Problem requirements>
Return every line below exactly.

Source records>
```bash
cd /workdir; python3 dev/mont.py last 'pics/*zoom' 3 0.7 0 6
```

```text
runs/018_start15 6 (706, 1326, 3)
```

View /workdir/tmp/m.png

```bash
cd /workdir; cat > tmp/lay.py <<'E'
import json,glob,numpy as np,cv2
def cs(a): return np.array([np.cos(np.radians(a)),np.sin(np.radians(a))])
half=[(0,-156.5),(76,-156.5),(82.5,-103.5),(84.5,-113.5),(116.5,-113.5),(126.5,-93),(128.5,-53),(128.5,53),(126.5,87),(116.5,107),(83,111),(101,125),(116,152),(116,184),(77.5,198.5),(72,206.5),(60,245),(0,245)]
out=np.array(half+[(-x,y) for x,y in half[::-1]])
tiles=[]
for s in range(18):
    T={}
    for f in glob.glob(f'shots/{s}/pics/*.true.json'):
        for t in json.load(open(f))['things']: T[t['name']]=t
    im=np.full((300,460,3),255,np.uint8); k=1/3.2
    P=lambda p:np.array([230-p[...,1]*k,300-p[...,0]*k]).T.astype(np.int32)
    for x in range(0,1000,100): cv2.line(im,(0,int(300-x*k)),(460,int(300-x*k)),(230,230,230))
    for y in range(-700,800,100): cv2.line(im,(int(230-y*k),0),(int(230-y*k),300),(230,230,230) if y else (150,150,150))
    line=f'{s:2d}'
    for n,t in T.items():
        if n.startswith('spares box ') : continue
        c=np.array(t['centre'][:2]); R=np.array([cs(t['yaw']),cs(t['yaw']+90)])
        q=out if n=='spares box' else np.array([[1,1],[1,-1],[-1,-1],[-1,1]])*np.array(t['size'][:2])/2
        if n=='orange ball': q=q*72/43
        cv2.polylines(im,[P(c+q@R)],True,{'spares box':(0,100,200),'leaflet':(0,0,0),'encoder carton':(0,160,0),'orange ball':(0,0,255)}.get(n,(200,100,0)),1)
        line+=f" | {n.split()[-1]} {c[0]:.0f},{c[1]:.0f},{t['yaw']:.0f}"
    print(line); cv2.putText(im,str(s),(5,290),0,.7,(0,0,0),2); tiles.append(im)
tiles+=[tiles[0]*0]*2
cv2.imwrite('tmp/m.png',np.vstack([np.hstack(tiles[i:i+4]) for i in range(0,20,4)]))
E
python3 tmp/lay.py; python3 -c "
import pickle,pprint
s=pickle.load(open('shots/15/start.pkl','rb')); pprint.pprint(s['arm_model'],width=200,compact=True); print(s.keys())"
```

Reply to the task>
```bash
cd /workdir; python3 dev/mont.py last 'pics/*zoom' 3 0.7 0 6
```

```text
runs/018_start15 6 (706, 1326, 3)
```

View /workdir/tmp/m.png

```bash
cd /workdir; cat > tmp/lay.py <<'E'
import json,glob,numpy as np,cv2
def cs(a): return np.array([np.cos(np.radians(a)),np.sin(np.radians(a))])
half=[(0,-156.5),(76,-156.5),(82.5,-103.5),(84.5,-113.5),(116.5,-113.5),(126.5,-93),(128.5,-53),(128.5,53),(126.5,87),(116.5,107),(83,111),(101,125),(116,152),(116,184),(77.5,198.5),(72,206.5),(60,245),(0,245)]
out=np.array(half+[(-x,y) for x,y in half[::-1]])
tiles=[]
for s in range(18):
    T={}
    for f in glob.glob(f'shots/{s}/pics/*.true.json'):
        for t in json.load(open(f))['things']: T[t['name']]=t
    im=np.full((300,460,3),255,np.uint8); k=1/3.2
    P=lambda p:np.array([230-p[...,1]*k,300-p[...,0]*k]).T.astype(np.int32)
    for x in range(0,1000,100): cv2.line(im,(0,int(300-x*k)),(460,int(300-x*k)),(230,230,230))
    for y in range(-700,800,100): cv2.line(im,(int(230-y*k),0),(int(230-y*k),300),(230,230,230) if y else (150,150,150))
    line=f'{s:2d}'
    for n,t in T.items():
        if n.startswith('spares box ') : continue
        c=np.array(t['centre'][:2]); R=np.array([cs(t['yaw']),cs(t['yaw']+90)])
        q=out if n=='spares box' else np.array([[1,1],[1,-1],[-1,-1],[-1,1]])*np.array(t['size'][:2])/2
        if n=='orange ball': q=q*72/43
        cv2.polylines(im,[P(c+q@R)],True,{'spares box':(0,100,200),'leaflet':(0,0,0),'encoder carton':(0,160,0),'orange ball':(0,0,255)}.get(n,(200,100,0)),1)
        line+=f" | {n.split()[-1]} {c[0]:.0f},{c[1]:.0f},{t['yaw']:.0f}"
    print(line); cv2.putText(im,str(s),(5,290),0,.7,(0,0,0),2); tiles.append(im)
tiles+=[tiles[0]*0]*2
cv2.imwrite('tmp/m.png',np.vstack([np.hstack(tiles[i:i+4]) for i in range(0,20,4)]))
E
python3 tmp/lay.py; python3 -c "
import pickle,pprint
s=pickle.load(open('shots/15/start.pkl','rb')); pprint.pprint(s['arm_model'],width=200,compact=True); print(s.keys())"
```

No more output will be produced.